Paper long abstract:
In Amdanda, a small Bahun hamlet in West Nepal, caste and gendered labouring hierarchies still underpin village life, however, their contemporary forms are further shaped by education, migration and 'development'. They are also transformed and/or are under threat from 'modern' economics and global discourse. Drawing on ethnographic material that describes a year-long family conflict over keeping buffalo, I demonstrate exactly the ways in which development as discourse is penetrating penetrates and transforming local processes, with a possible future crisis of identity and of place for an older generation of Nepali men and women.

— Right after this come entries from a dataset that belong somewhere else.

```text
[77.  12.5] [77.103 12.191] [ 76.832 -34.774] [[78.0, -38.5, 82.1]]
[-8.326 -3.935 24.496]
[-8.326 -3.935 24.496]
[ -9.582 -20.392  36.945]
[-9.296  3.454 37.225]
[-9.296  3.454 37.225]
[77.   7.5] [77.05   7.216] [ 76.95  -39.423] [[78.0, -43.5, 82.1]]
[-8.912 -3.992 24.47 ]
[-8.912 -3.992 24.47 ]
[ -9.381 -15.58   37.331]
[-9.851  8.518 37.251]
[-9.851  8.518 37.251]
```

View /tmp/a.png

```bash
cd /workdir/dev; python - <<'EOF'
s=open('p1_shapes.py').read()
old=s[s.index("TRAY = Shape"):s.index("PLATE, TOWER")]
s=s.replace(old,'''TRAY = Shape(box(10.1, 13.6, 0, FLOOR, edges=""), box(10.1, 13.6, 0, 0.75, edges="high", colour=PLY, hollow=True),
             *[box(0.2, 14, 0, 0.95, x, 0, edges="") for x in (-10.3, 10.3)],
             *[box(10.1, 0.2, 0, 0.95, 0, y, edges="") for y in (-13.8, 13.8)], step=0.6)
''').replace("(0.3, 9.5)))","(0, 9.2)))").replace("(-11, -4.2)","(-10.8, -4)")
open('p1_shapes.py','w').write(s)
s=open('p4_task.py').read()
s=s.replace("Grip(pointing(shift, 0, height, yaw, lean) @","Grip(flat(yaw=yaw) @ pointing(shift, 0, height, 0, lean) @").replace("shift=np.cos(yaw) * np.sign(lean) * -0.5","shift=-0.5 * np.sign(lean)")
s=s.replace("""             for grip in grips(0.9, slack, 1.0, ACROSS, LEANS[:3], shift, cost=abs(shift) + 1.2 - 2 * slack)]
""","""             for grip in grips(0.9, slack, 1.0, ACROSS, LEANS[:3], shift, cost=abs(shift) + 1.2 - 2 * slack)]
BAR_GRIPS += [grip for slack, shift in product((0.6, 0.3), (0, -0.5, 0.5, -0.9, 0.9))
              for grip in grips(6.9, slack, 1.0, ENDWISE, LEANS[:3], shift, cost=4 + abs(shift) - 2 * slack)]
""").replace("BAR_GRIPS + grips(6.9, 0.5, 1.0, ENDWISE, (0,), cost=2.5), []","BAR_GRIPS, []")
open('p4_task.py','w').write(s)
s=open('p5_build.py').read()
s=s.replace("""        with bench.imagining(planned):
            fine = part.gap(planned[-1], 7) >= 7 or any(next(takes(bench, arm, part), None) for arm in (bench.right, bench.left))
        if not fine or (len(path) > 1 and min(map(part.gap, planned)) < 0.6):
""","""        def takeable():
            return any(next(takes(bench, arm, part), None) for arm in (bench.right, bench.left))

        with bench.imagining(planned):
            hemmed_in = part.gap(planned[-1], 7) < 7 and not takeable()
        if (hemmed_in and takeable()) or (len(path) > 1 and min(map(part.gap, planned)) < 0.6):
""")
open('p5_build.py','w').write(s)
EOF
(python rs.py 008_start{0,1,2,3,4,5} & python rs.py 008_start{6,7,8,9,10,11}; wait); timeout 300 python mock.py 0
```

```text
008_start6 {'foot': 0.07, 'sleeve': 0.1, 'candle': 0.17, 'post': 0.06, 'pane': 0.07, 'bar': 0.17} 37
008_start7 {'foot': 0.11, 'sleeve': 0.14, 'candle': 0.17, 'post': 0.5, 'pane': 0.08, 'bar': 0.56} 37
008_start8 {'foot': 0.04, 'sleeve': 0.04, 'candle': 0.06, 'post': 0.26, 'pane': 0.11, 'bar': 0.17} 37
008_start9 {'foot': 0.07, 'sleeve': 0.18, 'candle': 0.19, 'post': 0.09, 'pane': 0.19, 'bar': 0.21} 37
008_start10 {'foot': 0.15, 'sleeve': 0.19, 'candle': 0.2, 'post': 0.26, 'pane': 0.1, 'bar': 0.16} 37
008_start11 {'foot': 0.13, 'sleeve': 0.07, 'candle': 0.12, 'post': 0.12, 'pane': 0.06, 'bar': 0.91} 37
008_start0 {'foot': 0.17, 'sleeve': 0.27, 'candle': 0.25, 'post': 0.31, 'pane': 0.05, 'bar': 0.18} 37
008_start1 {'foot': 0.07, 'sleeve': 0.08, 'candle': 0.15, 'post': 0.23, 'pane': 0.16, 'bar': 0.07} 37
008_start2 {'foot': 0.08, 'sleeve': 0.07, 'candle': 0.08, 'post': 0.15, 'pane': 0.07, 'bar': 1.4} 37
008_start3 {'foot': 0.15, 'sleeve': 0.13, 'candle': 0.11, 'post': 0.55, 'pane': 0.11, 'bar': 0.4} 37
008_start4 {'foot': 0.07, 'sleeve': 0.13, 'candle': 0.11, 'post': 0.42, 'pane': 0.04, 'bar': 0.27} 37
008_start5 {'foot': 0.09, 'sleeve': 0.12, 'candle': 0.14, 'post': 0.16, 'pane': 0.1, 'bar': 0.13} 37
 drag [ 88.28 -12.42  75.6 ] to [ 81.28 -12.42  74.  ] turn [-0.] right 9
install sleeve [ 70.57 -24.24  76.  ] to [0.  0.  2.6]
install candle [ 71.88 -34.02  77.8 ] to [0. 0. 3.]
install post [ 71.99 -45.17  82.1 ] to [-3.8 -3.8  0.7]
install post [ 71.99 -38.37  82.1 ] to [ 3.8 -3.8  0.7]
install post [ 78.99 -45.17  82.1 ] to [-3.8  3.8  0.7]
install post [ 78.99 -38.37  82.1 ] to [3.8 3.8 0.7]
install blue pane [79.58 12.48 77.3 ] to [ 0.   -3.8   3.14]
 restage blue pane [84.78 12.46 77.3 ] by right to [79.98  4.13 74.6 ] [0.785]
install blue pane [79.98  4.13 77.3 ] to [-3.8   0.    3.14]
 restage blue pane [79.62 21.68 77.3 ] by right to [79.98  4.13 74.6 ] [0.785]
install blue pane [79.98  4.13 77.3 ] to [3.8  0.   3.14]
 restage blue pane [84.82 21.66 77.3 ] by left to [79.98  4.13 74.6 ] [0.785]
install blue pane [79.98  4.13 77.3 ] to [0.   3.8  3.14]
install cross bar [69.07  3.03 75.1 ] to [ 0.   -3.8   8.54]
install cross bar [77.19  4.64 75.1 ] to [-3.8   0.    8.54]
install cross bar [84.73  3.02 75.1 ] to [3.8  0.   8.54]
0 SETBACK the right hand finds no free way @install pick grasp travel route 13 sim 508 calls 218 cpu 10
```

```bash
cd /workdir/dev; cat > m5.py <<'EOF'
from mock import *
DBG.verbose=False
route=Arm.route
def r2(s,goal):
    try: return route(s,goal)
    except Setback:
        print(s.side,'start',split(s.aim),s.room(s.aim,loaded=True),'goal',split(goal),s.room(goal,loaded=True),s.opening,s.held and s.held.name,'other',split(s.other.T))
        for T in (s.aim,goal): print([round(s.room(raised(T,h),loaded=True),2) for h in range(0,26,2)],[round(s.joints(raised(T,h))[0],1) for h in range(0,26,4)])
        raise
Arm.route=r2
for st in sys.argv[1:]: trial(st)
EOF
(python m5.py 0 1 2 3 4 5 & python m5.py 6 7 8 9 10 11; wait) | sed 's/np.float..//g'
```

In village Nepal human-buffalo relationships hold particular meaning for the way groups of people relate to each other, to development, and to the environment. They also reveal key relationships and practices that show a society on the cusp of gendered, generational and environmental change, and therefore, future uncertainty and potential crisis. I argue that in the conflicts over keeping buffalo; in the discursive associations with, or a distancing from buffalo, work is at stake. The greatest problem faced by villagers is the loss of control over particular forms of work. In the face of change then, the big question for villagers is, if your practical activities cease to exist how do you reconceptualise yourself as a person?